State
- Allow an object to alter its behavior when its internal state changes. The
object will appear to change its class.

- Context : defines the interface of interest to
clients. maintains an instance of a ConcreteState subclass that defines the
current state.
- State : defines an interface for encapsulating
the behavior associated with a particular state of the Context.
- ConcreteState Subclass : each subclass
implements a behavior associated with a state of the Context.
- An object's behavior depends on its state, and it must change its behavior
at run-time depending on that state.
- Operations have large, multipart conditional statements that depend on the
object's state. This state is usually represented by one or more enumerated
constants. Often, several operations will contain this same conditional
structure. The State pattern puts each branch of the conditional in a
separate class. This lets you treat the object's state as an object in its
own right that can vary independently from other objects.
- It localizes state-specific behavior and partitions behavior for
different states. The State pattern puts all behavior associated with a
particular state into one object. Because all state-specific code lives in a
State subclass, new states and transitions can be added easily by defining
new subclasses.
- It makes state transitions explicit.

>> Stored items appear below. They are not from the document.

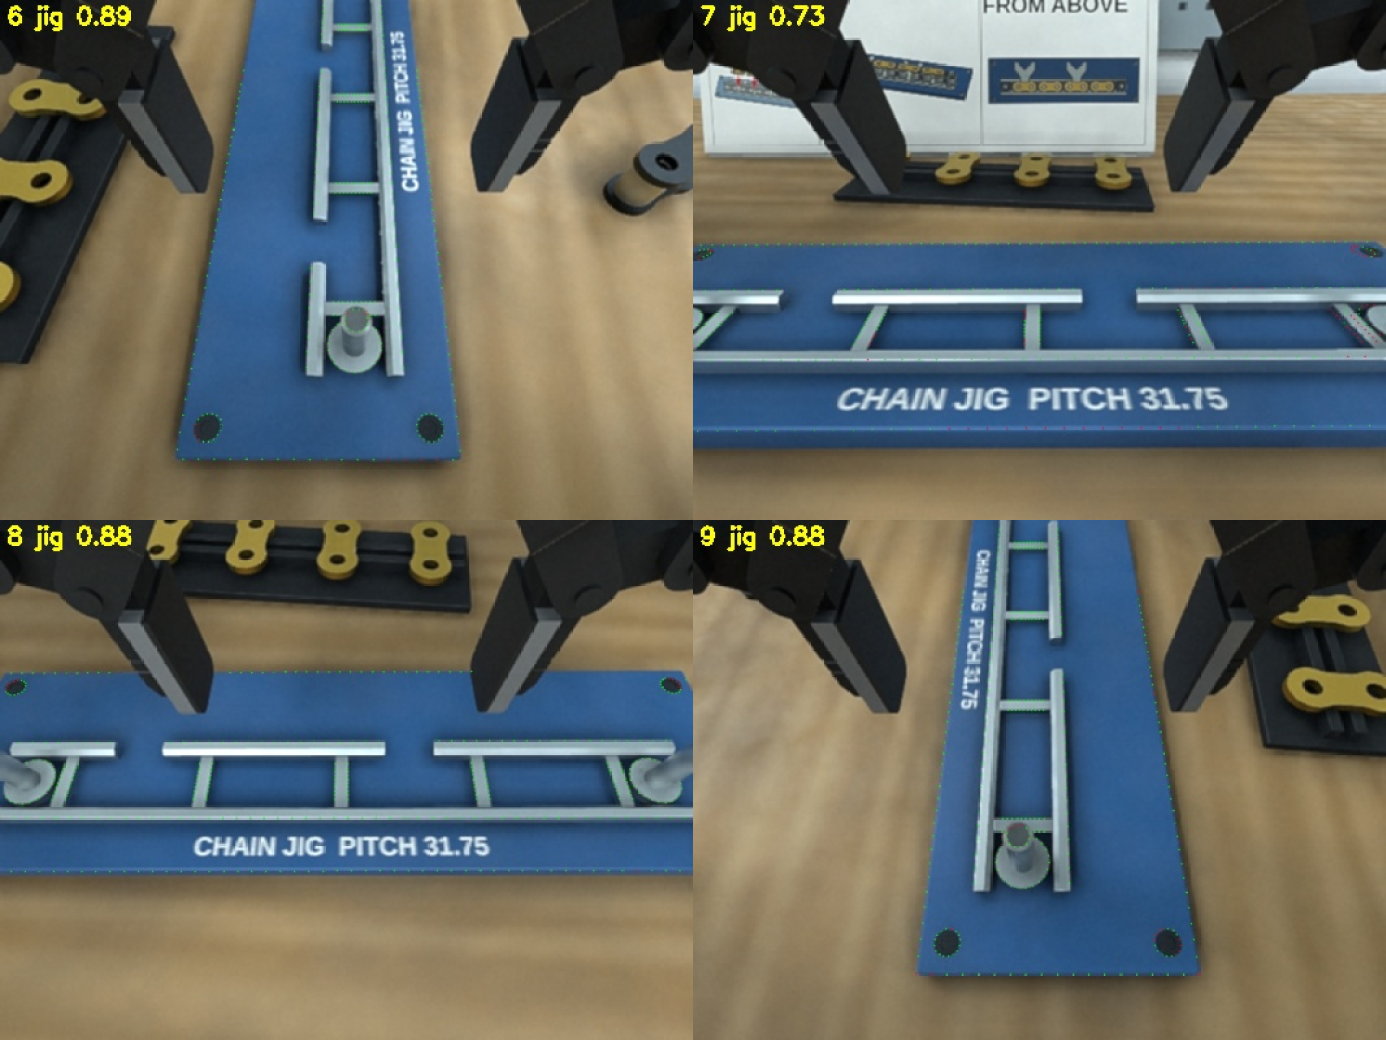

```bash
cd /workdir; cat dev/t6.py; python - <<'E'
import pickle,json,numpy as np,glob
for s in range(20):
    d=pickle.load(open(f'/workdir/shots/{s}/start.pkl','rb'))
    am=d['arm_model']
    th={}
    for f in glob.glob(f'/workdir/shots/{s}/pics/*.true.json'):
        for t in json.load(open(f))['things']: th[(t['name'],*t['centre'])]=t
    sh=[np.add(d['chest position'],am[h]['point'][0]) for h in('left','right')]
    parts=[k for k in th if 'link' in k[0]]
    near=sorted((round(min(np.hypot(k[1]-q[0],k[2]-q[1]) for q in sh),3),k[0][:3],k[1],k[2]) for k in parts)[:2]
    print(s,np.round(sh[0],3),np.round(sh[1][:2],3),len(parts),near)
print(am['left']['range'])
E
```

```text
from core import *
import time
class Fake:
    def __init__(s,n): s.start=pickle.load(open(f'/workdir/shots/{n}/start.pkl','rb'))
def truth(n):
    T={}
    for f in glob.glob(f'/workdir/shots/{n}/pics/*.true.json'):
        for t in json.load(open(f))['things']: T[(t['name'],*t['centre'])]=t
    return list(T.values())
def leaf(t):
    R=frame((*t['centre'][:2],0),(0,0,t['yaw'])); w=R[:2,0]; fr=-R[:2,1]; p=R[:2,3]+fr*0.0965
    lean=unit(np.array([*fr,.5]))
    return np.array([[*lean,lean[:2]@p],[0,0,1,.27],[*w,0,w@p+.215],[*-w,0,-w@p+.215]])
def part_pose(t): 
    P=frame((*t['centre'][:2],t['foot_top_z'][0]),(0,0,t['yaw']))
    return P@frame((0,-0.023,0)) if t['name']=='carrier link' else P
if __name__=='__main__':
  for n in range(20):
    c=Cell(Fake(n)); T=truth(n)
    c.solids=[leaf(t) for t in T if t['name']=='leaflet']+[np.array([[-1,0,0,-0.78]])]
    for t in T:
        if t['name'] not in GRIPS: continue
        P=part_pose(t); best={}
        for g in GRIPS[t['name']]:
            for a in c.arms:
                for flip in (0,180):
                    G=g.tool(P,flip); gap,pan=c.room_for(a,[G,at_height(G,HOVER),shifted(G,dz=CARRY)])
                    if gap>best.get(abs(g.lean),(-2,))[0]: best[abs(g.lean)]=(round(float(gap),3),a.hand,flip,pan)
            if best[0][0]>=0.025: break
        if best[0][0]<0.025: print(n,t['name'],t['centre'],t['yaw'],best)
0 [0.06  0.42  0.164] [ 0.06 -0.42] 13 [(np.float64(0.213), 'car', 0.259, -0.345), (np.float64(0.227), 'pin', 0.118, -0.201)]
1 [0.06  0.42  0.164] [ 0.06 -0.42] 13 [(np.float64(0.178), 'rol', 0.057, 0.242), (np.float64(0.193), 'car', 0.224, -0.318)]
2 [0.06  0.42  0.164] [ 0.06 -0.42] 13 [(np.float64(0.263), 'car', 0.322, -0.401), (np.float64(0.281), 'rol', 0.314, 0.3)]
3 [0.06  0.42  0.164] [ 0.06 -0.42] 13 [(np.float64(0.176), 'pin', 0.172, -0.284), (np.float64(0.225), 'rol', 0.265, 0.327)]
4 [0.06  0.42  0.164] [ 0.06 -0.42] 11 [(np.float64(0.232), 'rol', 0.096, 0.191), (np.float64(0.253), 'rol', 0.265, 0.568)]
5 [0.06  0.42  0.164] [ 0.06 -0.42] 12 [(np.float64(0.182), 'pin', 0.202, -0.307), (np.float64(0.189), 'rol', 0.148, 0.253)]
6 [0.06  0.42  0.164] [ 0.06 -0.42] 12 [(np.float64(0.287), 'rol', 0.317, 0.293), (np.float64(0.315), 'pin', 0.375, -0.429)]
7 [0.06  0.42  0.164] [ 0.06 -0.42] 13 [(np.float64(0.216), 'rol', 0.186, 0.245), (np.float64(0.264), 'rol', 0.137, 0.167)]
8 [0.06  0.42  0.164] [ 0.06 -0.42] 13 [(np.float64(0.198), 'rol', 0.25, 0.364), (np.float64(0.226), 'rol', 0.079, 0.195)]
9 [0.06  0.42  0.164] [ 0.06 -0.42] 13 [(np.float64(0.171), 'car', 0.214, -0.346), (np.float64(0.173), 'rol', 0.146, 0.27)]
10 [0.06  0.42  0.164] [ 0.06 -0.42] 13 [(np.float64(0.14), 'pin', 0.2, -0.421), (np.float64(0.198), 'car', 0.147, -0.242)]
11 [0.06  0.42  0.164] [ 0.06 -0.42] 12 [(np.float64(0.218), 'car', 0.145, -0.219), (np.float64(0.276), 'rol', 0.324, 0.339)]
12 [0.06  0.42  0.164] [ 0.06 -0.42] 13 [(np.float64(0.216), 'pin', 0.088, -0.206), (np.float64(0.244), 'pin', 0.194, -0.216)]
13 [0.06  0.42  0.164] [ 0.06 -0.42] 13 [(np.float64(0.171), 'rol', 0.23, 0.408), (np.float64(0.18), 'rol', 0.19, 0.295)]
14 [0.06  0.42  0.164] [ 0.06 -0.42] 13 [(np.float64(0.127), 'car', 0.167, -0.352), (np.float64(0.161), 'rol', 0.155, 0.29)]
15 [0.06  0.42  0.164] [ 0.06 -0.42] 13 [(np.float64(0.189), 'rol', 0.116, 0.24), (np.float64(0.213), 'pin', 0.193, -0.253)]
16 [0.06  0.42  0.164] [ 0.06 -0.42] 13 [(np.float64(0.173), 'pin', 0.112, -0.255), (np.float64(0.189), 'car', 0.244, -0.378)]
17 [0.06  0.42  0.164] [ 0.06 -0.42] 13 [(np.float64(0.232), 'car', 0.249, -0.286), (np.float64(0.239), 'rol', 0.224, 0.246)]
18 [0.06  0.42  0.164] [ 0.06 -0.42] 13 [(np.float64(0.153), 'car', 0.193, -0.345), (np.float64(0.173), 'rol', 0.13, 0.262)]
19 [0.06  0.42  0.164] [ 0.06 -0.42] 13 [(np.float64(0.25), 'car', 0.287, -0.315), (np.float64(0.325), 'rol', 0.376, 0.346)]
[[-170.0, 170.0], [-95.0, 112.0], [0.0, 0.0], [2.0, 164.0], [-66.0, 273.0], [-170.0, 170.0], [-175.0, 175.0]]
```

When an object defines its
current state solely in terms of internal data values, its state transitions
have no explicit representation; they only show up as
assignments to some variables. Introducing separate objects for different
states makes the transitions more explicit. Also, State objects can protect
the Context from inconsistent internal
states, because state transitions are atomic from the Context's
perspective—they happen by rebinding one variable (the Context's State
object variable), not several .
- State objects can be shared. If State objects have no instance
variables—that is, the state they represent is encoded entirely in their
type—then contexts can share a State object. When states are shared in this
way, they are essentially flyweights with no intrinsic state, only behavior.